Depending on where I am, sometimes I cannot believe how many PCs I see gathered in one place during offpeak and semi offpeak, and often I don't even try to find them. Leadery type PCs, even.

I think your problem are the login / logout spurts you mention. If you're just going to stick around for 10 minutes, you would be very lucky to run into someone. People move around, they gather in one place for awhile then go on their way again. If you're doing something that gives you reason to walk around shopping / resource selling centres, stables, and taverns often, you'll bump into people constantly.

Some off-peaker and semi-active player advice:

-Stick around. Don't log off after 10 minutes. Watch a movie in a seperate window if you don't enjoy solo RP.

-After having sticked around long enough often enough, you'll have learned names of people who play during your times, and you can contact (person). If you can't reach them, maybe they are around, but have a barrier up for some reason, and you'll run into them later.

-Play consistent hours, over time people will know when you're likely to log in and look for you then without you needing to find them first.

Quote from: Vanth on March 19, 2010, 03:14:47 PM
But seriously.  Yes, every once in awhile we grab a list of folks' emails from the GDB, who haven't logged into the GDB in awhile (the basic thought is that if you made a GDB account, you were at least somewhat invested in the game at some point).  We send them an email asking if they left for any particular reason, and let them know what's new.  This time we also pimped an upcoming in-game event, Luirsfest.

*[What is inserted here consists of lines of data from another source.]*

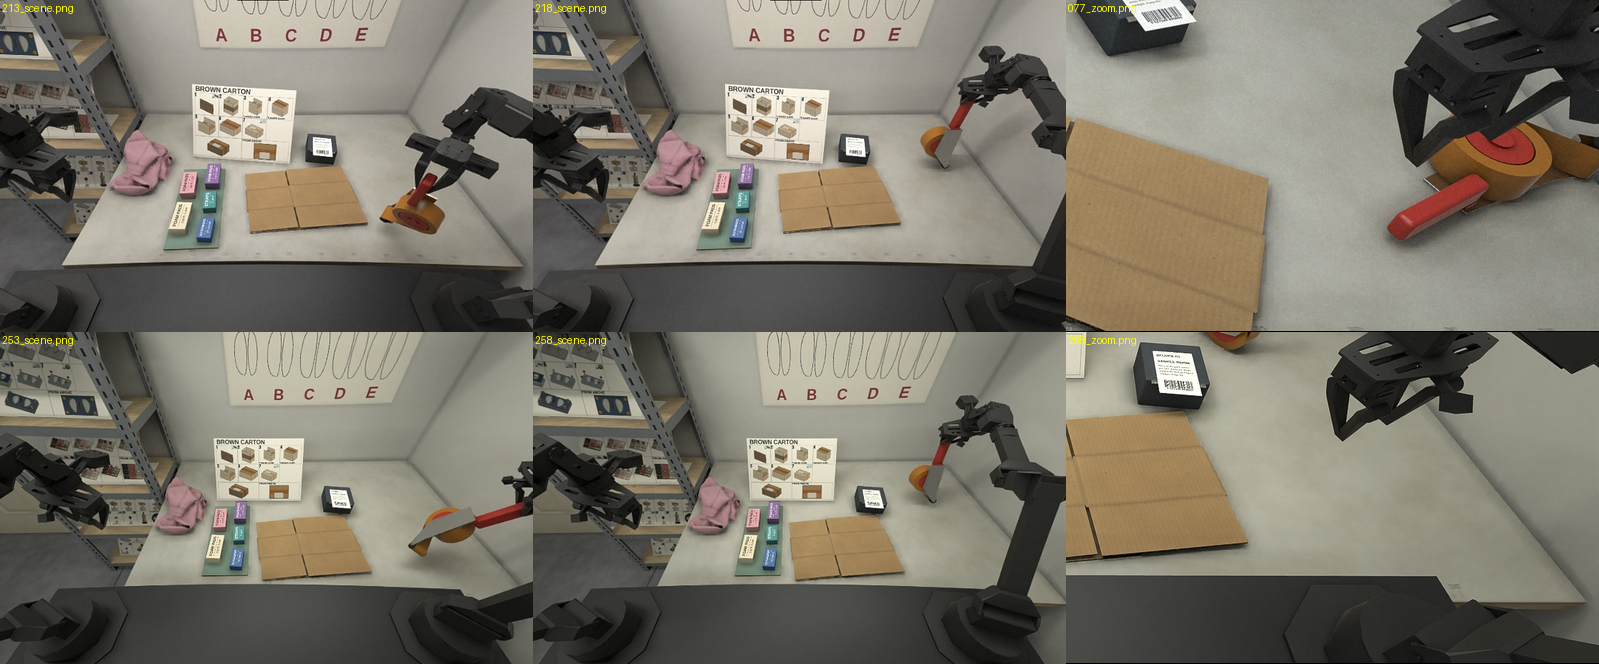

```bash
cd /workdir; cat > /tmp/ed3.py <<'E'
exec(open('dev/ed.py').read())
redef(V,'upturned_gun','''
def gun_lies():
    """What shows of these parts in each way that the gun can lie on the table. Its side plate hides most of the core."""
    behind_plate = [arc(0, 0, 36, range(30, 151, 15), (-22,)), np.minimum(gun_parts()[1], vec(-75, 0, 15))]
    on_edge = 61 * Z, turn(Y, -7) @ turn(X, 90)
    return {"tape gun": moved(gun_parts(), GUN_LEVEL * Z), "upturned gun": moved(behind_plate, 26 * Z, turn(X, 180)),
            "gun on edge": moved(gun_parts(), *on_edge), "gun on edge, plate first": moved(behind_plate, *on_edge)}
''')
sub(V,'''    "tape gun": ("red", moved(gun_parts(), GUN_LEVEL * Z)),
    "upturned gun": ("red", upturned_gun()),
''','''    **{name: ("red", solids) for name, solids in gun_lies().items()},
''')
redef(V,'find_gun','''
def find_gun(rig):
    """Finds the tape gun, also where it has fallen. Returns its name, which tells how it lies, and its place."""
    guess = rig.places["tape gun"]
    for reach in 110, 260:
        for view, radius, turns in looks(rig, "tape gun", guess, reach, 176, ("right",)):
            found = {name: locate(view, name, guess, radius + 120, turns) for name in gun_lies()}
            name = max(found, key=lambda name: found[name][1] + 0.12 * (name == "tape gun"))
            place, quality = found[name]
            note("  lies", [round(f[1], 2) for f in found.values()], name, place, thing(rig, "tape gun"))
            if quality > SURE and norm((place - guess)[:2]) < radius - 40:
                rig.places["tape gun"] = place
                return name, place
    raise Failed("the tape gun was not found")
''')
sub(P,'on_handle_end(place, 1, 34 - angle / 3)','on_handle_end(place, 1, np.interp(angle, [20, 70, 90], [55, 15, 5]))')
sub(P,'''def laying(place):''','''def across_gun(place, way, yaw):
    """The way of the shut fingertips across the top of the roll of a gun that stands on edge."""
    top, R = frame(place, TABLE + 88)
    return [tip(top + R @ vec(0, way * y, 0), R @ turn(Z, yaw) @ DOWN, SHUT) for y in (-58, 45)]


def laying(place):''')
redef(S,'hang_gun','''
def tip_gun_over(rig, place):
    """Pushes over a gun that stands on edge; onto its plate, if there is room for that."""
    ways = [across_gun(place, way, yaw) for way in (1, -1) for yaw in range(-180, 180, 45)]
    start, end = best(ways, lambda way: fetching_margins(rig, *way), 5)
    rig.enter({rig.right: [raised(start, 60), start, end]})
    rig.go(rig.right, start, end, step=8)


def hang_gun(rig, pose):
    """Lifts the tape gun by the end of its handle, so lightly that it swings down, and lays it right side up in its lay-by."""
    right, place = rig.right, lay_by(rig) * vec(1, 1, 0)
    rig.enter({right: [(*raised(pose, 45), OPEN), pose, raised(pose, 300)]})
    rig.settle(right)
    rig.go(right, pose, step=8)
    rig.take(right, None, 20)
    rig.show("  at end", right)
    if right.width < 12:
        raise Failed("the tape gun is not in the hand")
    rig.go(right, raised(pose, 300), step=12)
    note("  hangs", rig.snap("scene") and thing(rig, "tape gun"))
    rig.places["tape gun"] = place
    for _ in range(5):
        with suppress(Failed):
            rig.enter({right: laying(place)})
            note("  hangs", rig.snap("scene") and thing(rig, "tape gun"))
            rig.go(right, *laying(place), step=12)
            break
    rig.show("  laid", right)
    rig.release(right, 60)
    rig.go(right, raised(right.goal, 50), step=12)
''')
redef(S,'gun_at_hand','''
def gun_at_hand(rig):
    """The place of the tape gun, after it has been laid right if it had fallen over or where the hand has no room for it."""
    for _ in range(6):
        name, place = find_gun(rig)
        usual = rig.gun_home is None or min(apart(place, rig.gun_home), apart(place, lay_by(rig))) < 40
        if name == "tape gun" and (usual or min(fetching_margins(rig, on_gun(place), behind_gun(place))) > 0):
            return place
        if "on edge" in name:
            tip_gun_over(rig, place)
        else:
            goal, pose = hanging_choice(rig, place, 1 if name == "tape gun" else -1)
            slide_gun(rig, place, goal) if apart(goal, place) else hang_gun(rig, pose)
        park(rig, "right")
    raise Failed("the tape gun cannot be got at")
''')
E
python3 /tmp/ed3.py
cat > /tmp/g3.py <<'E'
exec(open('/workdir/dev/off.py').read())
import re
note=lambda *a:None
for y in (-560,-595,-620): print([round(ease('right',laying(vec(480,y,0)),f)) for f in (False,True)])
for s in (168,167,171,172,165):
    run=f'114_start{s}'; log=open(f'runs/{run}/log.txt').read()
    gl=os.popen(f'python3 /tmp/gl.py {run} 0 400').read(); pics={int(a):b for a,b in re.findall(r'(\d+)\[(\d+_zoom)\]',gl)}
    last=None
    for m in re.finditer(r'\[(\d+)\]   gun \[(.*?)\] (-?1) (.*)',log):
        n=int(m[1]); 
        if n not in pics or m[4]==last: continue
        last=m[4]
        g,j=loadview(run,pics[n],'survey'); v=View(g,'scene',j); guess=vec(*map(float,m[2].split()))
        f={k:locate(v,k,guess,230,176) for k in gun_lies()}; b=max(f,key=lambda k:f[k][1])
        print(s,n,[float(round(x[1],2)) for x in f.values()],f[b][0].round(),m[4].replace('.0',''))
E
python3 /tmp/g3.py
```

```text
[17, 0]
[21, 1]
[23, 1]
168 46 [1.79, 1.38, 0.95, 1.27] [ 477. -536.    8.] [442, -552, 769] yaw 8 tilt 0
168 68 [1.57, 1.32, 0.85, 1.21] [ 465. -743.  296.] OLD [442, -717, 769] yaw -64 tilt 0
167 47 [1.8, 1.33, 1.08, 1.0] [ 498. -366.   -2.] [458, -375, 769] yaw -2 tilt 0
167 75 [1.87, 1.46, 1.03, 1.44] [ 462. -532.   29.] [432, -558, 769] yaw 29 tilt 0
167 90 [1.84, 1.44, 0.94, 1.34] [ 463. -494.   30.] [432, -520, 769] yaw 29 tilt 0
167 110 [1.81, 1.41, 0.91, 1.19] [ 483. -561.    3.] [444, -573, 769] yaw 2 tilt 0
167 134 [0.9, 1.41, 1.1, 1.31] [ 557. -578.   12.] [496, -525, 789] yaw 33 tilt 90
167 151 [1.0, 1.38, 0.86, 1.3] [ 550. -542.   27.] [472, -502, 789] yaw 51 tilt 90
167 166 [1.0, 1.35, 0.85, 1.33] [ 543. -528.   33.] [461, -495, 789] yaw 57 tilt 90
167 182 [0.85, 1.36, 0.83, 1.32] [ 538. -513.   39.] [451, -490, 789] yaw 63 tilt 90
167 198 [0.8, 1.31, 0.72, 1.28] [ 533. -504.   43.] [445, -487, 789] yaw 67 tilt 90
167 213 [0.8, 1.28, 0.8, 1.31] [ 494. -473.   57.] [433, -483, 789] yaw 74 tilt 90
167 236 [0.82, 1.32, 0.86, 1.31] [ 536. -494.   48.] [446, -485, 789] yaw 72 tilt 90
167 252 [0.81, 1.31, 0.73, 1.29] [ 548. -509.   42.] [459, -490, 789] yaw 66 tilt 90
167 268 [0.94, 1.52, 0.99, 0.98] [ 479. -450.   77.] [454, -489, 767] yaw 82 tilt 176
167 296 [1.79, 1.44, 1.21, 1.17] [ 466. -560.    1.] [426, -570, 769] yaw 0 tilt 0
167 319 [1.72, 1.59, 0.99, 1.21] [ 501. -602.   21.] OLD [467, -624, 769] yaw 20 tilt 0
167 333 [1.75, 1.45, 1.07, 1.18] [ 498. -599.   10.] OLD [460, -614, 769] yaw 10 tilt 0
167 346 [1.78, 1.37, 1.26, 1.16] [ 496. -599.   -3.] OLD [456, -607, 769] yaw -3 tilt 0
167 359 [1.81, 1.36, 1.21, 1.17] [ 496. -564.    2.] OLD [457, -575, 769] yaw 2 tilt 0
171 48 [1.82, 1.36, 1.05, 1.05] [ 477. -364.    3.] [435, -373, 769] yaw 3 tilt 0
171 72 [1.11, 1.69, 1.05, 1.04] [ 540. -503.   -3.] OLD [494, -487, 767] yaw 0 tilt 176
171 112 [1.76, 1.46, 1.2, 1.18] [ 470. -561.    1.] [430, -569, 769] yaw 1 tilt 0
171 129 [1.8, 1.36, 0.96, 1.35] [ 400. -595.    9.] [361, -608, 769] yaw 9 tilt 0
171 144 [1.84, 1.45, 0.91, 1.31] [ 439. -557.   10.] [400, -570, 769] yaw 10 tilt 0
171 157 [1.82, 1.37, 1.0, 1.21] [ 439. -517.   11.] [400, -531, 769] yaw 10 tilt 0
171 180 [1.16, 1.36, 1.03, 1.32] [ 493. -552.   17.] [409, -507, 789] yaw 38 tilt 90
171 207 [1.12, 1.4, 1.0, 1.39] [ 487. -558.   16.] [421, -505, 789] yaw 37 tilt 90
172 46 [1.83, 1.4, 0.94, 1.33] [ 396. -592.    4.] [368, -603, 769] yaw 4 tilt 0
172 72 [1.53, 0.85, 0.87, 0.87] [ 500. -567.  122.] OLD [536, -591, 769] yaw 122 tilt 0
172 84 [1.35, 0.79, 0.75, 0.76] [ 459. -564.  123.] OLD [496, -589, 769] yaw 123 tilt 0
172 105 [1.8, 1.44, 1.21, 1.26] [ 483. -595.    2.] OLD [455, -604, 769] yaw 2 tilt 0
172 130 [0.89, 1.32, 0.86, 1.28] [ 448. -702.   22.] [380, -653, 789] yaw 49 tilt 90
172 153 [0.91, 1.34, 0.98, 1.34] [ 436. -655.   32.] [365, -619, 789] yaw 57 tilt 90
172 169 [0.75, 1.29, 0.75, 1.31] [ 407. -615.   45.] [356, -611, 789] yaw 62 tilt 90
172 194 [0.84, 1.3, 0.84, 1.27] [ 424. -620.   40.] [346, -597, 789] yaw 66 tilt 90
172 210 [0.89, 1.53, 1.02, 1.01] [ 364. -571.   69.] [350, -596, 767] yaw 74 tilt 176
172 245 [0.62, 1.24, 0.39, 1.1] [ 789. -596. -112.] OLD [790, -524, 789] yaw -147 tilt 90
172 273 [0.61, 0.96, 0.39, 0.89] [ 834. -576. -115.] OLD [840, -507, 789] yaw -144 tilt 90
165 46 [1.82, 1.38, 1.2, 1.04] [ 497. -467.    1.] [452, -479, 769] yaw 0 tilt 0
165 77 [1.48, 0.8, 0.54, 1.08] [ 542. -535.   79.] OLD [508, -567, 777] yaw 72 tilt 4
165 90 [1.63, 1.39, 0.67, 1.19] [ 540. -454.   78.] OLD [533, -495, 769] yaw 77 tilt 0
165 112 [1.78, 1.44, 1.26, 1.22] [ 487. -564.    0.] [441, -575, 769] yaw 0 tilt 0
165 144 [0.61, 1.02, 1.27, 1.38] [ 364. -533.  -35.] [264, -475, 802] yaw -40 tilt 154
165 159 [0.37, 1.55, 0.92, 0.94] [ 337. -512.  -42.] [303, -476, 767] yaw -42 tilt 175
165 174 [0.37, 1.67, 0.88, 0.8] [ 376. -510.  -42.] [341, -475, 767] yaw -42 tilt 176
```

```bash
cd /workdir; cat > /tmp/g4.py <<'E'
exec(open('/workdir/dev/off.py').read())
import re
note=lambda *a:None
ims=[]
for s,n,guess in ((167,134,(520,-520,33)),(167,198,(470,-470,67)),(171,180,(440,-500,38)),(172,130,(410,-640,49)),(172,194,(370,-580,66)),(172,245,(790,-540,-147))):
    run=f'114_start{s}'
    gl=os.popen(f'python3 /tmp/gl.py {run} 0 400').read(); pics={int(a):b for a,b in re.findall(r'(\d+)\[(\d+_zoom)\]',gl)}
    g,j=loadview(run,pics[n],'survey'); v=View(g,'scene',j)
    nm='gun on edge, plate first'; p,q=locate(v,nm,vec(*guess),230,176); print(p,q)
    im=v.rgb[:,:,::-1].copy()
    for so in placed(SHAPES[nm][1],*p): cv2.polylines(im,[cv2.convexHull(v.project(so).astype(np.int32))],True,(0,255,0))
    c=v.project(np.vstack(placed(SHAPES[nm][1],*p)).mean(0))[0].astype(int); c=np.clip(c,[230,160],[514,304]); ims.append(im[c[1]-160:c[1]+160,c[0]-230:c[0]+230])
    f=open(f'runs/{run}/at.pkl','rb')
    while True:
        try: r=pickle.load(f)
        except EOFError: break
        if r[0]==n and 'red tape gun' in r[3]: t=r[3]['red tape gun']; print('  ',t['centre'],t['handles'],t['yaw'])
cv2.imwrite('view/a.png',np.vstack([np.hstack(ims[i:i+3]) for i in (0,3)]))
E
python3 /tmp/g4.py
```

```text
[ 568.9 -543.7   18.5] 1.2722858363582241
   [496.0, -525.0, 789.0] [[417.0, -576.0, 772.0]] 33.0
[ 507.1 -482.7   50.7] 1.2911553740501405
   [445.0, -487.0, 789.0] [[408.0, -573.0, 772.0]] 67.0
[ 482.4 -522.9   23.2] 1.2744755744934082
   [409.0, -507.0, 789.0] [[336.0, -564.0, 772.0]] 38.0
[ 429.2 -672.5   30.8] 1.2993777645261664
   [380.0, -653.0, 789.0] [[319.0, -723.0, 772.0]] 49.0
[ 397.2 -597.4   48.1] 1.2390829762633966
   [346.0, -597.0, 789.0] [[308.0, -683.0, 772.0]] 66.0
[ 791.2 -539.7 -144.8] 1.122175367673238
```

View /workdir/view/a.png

I just heard on the news that the Catholic Church is doing the same thing.  They have launched a new ad campaign to bring lapsed Catholics back into the fold.  "Maybe you drifted away because of demands at work, or because you had children and started a family..." but now it's time to come back to the Church.  Listening to the report, I just replaced Catholic Church with Armageddonmud, and the commercials made perfect sense. 

No offense intended to any Catholics, who don't want their faith compared to a computer game.  It's just the administrative retention strategy that has the parallel.  ;)
"Never do today what you can put off till tomorrow."